Apple warns of static shock from iPhone, iPod
Company says users may experience a "small and quick" shock via their earbuds due to a buildup of static electricity.
iPhone and iPod users may experience a "small and quick" shock via their earbuds due to a buildup of static electricity, Apple warned Monday.
People listening to one of the devices in extremely dry air are most at risk of receiving a static electricity shock through the ear buds, according to a warning posted on Apple's Web site.

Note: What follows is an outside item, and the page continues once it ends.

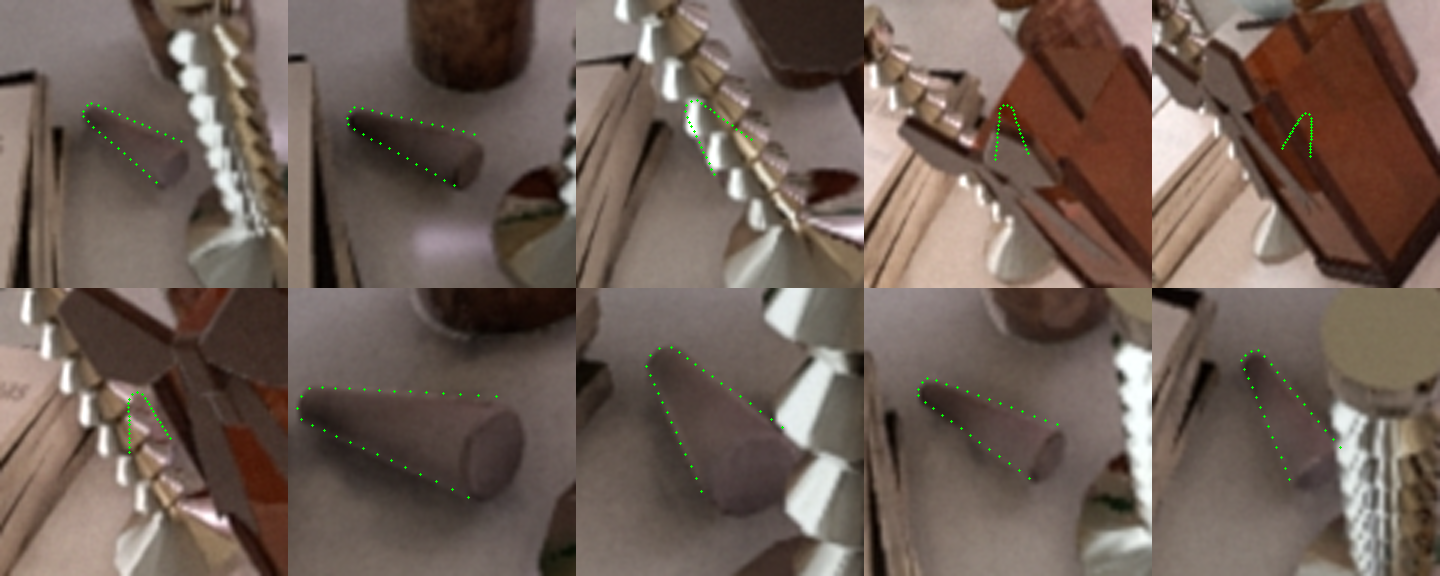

The post likened the condition to the discharge that occurs when a person drags his or her feet across a carpet then gets a shock by touching a door knob.
However, Apple asserted that this condition did not necessarily indicate that Apple's equipment was malfunctioning.
"This condition is not limited to Apple hardware and static can potentially build up on almost any hardware and could be discharged using any brand of earbuds," Apple said.
Apple's warning didn't mention what prompted the company to issue the warning, but a discussion thread on the company's support site showed a few users had voiced concern about the condition.
"Maybe it's just me but for a couple of weeks now my earphones are delivering little electric shocks into my ears," wrote one reader. "I just wonder if anyone else is going through this issue."
Apple made several suggestions in the warning on how to remedy the condition when indoors, including the use of a humidifier to raise the moisture level of the air, hand lotions to moisturize dry skin, or an anti-static spray. The site also recommends users wear clothes made of natural fibers instead of synthetic fibers. When users are outdoors, Apple suggests users keep their device in a bag or a case to keep it out of the wind and refrain from frequently removing it from pockets as the rubbing may cause static buildup.